BRIEF DESCRIPTION OF THE FIGURES
[0018] The drawings described herein which constitute a part of the present disclosure are provided for further understanding the present disclosure. The exemplary embodiments of the present disclosure and the descriptions thereof are intended to explain the present disclosure and should not be considered as a limitation of the present disclosure. In the drawings:
[0019] FIG. 1 is a structural block diagram of a hardware of a mobile terminal for performing a WIFI power supply switching method according to an embodiment of the present disclosure;
[0020] FIG. 2 is a flowchart of a WIFI power supply switching method according to an embodiment of the present disclosure;
[0021] FIG. 3 is a structural block diagram of a WIFI power supply switching circuit according to an embodiment of the present disclosure;
[0022] FIG. 4 is a schematic structural diagram of a first detecting circuit according to an embodiment of the present disclosure;
[0023] FIG. 5 is a structural block diagram of a WIFI power supply switching apparatus according to an embodiment of the present disclosure:
[0024] FIG. 6 is a structural block diagram of a power supply switching apparatus according to an embodiment of the present disclosure;
[0025] FIG. 7 is a circuit diagram according to an embodiment of the present disclosure: and
[0026] FIG. 8 is a schematic diagram of a workflow according to an embodiment of the present disclosure.
DETAILED DESCRIPTION
[0027] The present invention will be described in detail below in conjunction with embodiments by reference to the drawings. It should be appreciated that the embodiments and the features in the embodiments of the present application may be combined as long as they do not conflict with each other.
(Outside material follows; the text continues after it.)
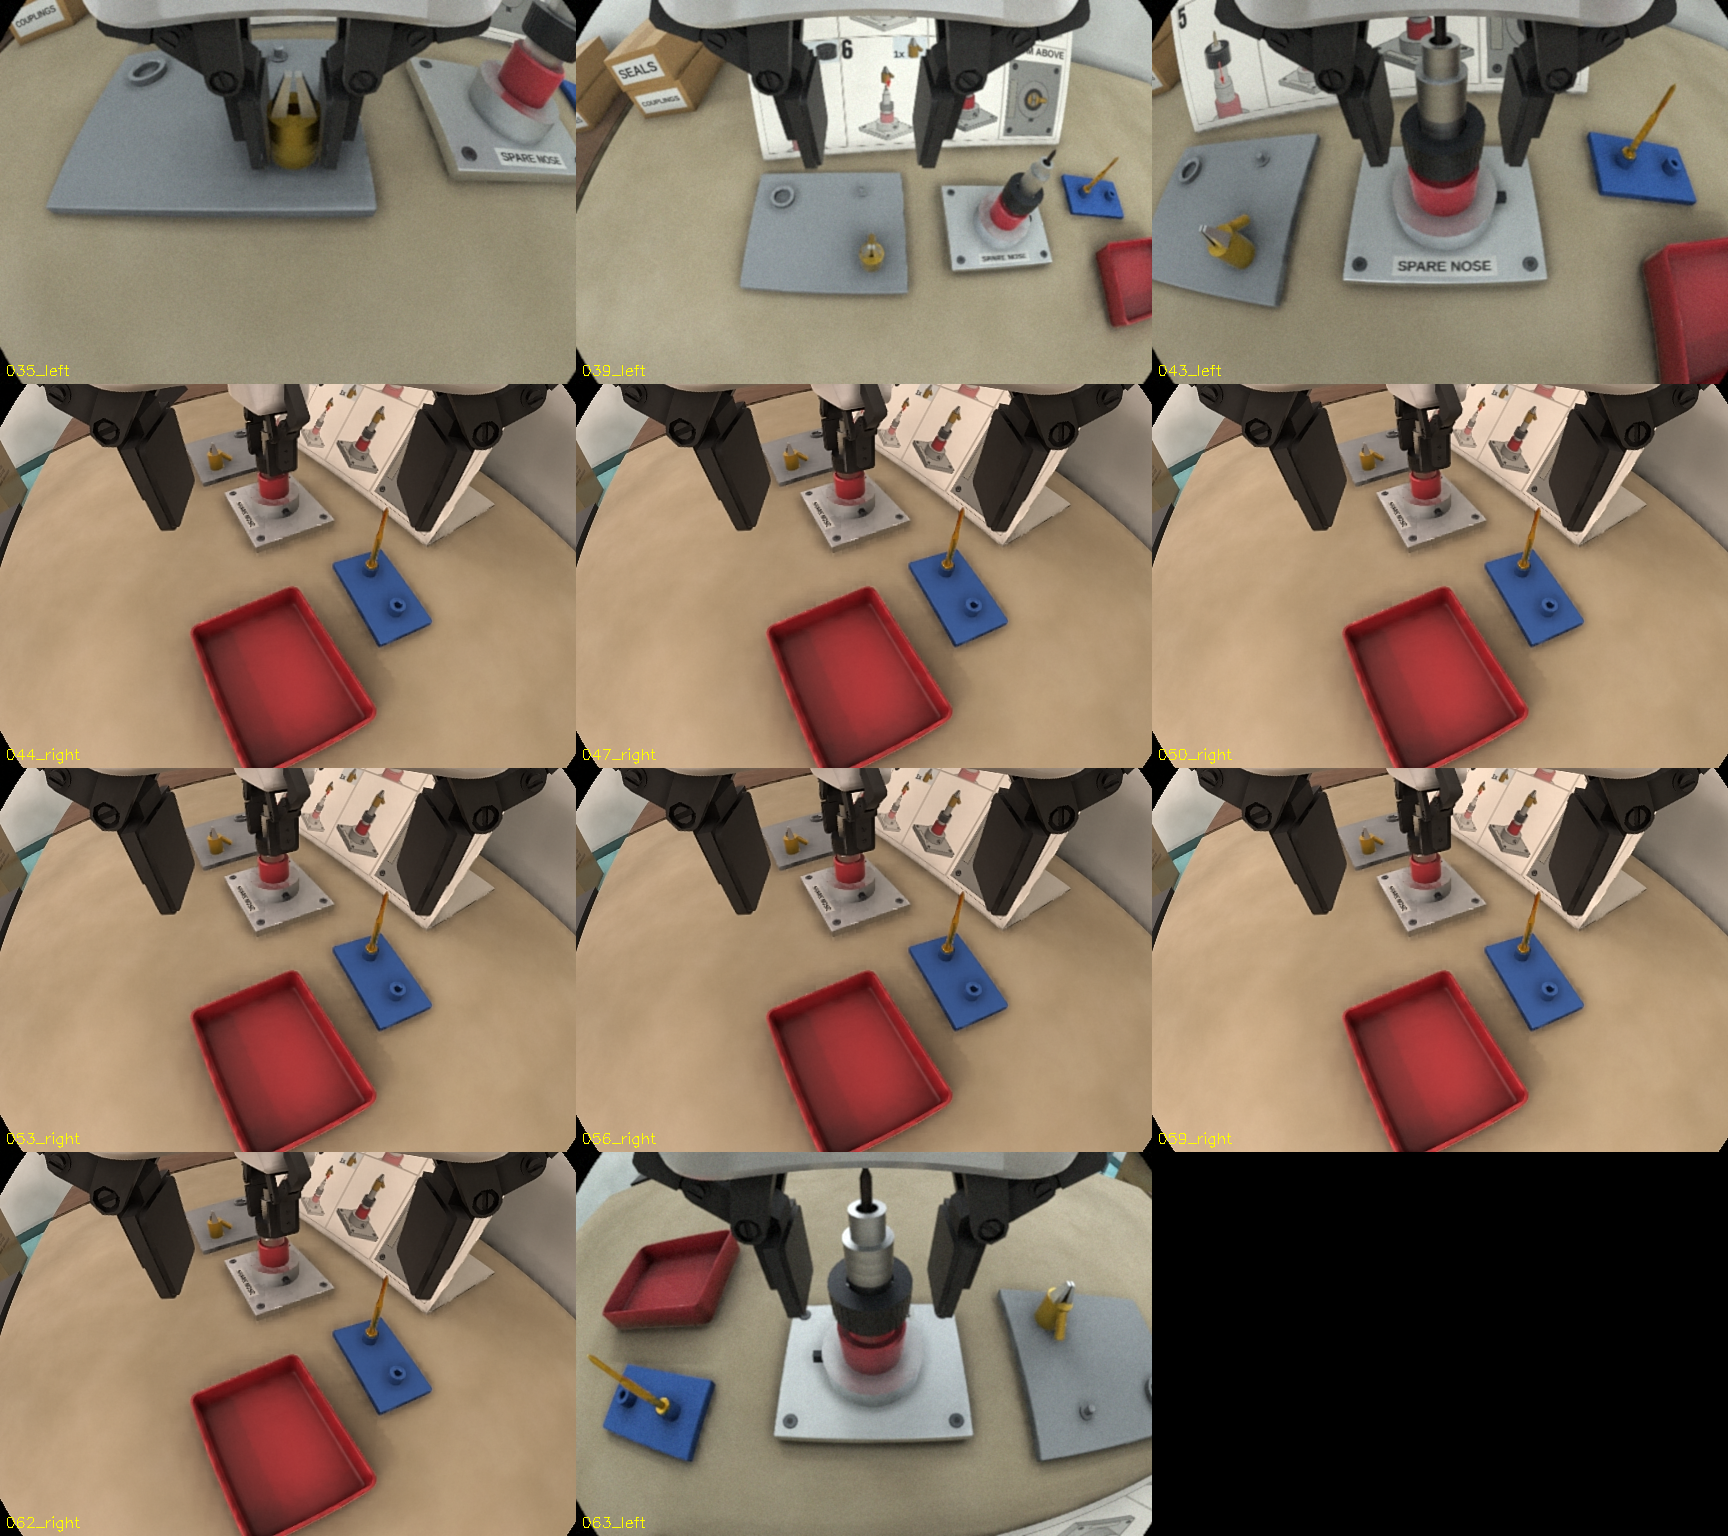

[0028] It should be noted that the terms "first", "second" and the like in the specification and claims of the present disclosure and the above-mentioned drawings are used to distinguish similar objects, and should not be used to describe a specific sequence or an order.
First Embodiment
[0029] The method provided in the first embodiment of the present application can be performed in a mobile terminal, a computer terminal or the like computing device. Taking the mobile terminal as an example. FIG. 1 is structural block diagram of a hardware of a mobile terminal for performing a WIFI power supply switching method according to an embodiment of the present disclosure. As shown in FIG. 1, the mobile terminal 10 may include one or more (only one shown) processors 102 (the processor 102 may include, but is not limited to, a processing device such as a Micro Controller Unit (MCU) or a programmable logic device (FPGA, Field Programmable Gate Array)), a memory 104 for storing data, and a transmission device 106 for a communication function. It will be understood by those skilled in the art that the structure shown in FIG. 1 is merely illustrative, and does not limit the structure of the above electronic device. For example, the mobile terminal 10 may also include more or fewer components than those shown in FIG. 1, or have a different configuration than that shown in FIG.
[0030] The memory 104 may be used to store software programs and modules of application software, such as program instructions/modules corresponding to the WIFI power supply switching method according to an embodiment of the present disclosure. The processor 102 executes various functional applications and data processing by running a software program and a module stored in the memory 104, that is, the above method is implemented. Memory 104 may include high-speed random access memory, and may also include non-volatile memory such as one or more magnetic storage devices, flash memory, or other non-volatile solid-state memory. In some examples, the memory 104 may further include memory provided remotely relative to the processor 102, which may be connected to mobile terminal 10 via a network. Examples of such networks include, but are not limited to, the Internet, Intranet, Local Area Network, mobile communication network, and combinations thereof.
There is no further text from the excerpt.